Of course it had to be a big, black sea, and of course I didn’t know how to swim. It was the pending inevitable. Of course it had to happen in media res—there I was, with my life, with all my plans—and suddenly I was drowning. As if I was all my life walking backwards and didn’t know that I was at the edge until I had slipped and fallen.

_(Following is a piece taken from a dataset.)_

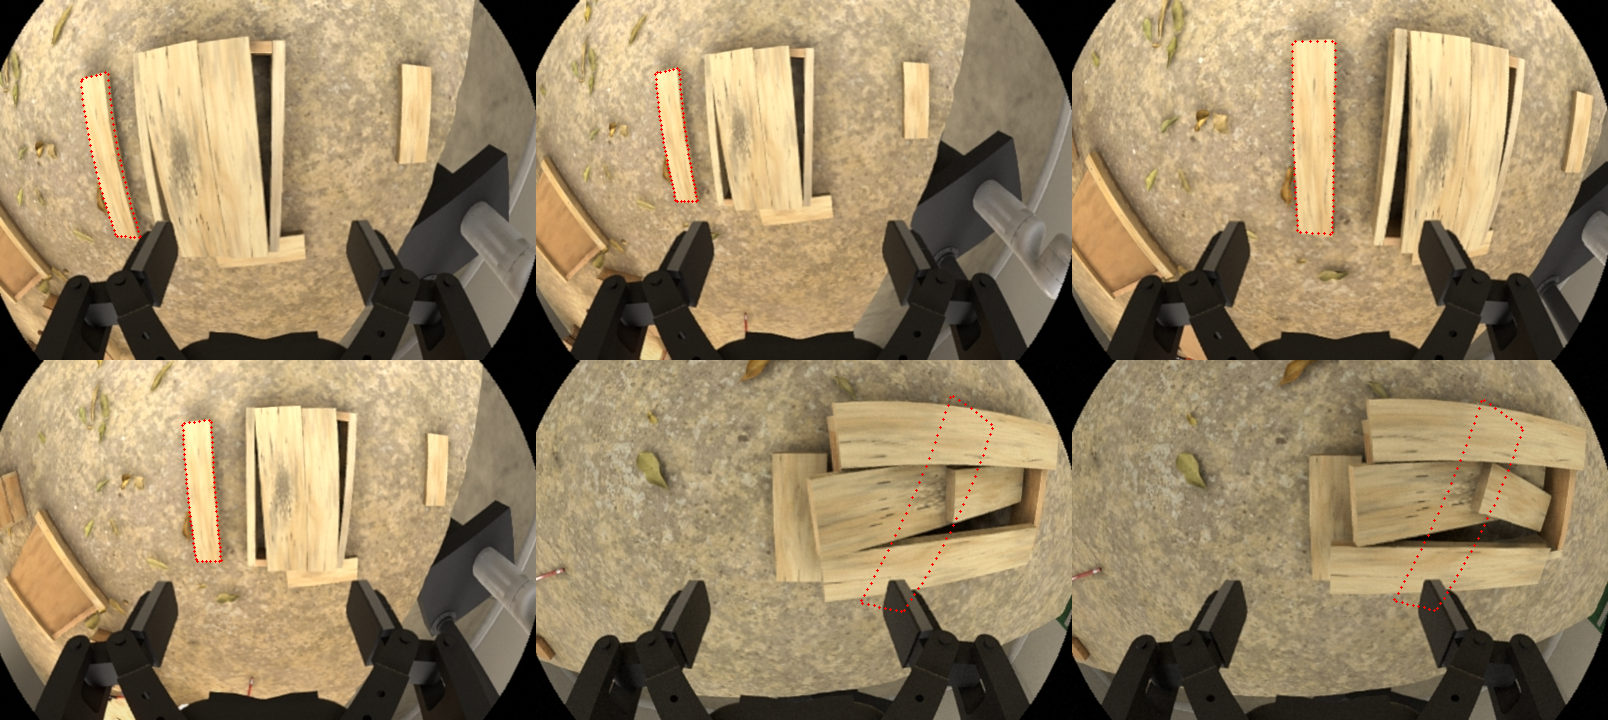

I suppose it was a form of dying, those last few months. We all die a little each day, I know. But all those days—I wanted to be there, in the deep wave, in the drowning where no light comes.

But light did come.

Poppies
Mary Oliver

The poppies send up their
orange flares; swaying
in the wind, their congregations
are a levitation

of bright dust, of thin
and lacy leaves.
There isn’t a place
in this world that doesn’t

sooner or later drown
in the indigos of darkness,
but now, for a while,
the roughage

shines like a miracle
as it floats above everything
with its yellow hair.
Of course nothing stops the cold,

black, curved blade
from hooking forward—
of course
loss is the great lesson.

But I also say this: that light
is an invitation
to happiness,
and that happiness,

when it’s done right,
is a kind of holiness,
palpable and redemptive.
Inside the bright fields,

touched by their rough and spongy gold,
I am washed and washed
in the river
of earthly delight—

and what are you going to do—
what can you do
about it—
deep, blue night?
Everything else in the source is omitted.